18. The method of claim 16, comprising:
generating, by the one or more processors, responsive to the characteristic, a setting for the arrangement of elements to accommodate the characteristic;
storing, by the one or more processors, the setting into a profile of the account, the profile including one or more settings for one or more characteristics;
detecting, by the one or more processors, based at least on a portion of the first content input into the one or more models, that the portion of the first content corresponds to the characteristic; and
generating, by the one or more processors responsive to the detection, the arrangement of elements using the one or more models, the portion of the first content and the setting.
19. The method of claim 16, comprising:
determining, by the one or more processors, that the first content satisfies a threshold for the characteristic, the threshold corresponding to at least one of: a value of a decay function corresponding to anxiety, a word count, a language, visual impairment, a hearing impairment, a neurocognitive challenge, a level of literacy or a level of proficiency in a field; and
generating, by the one or more processors responsive to the determination, the arrangement of elements that does not satisfy the threshold for the characteristic.

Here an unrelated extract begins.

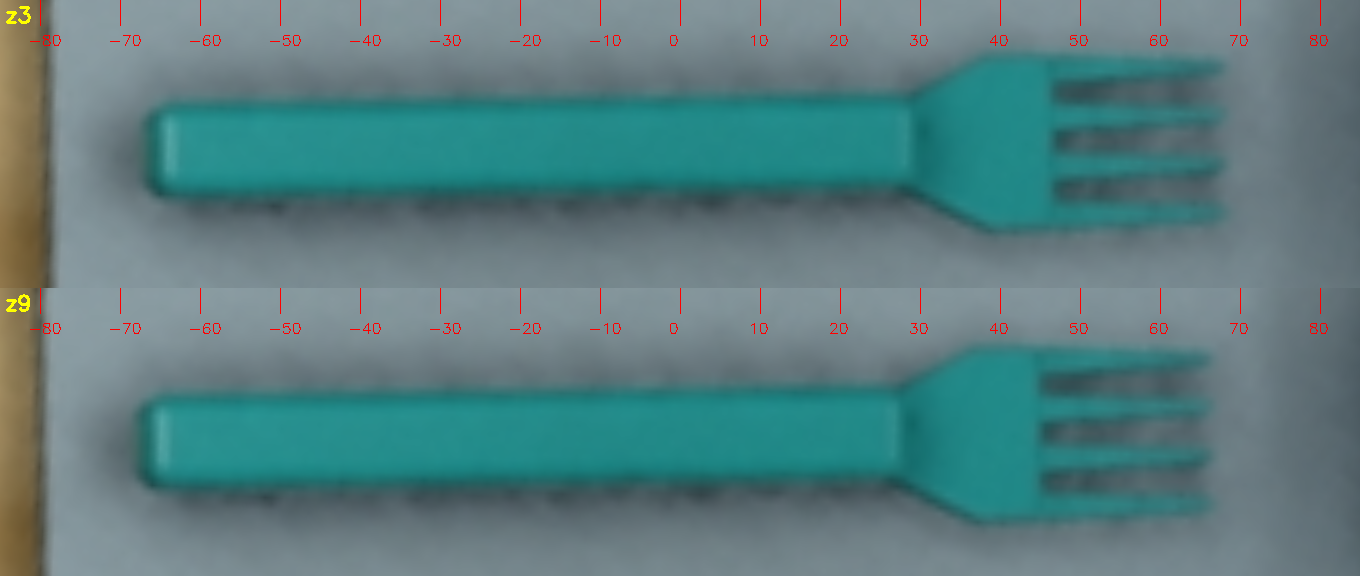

20. A non-transitory computer-readable media having processor readable instructions, such that, when executed, cause at least one processor to:
detect one or more interactions with elements of content generated by one or more applications, the one or more interactions associated with an account;
identify, based at least on the one or more interactions input into one or more models trained with machine learning on a plurality of interactions with a plurality of elements of content indicative of a plurality of characteristics, a characteristic associated with the account;
receive a first content for a payroll service to be displayed using a graphical user interface, the first content generated by an application of the one or more applications associated with the account;
generate, based at least on the first content, an arrangement of elements according to the characteristic; and
display, on the graphical user interface, the arrangement of elements.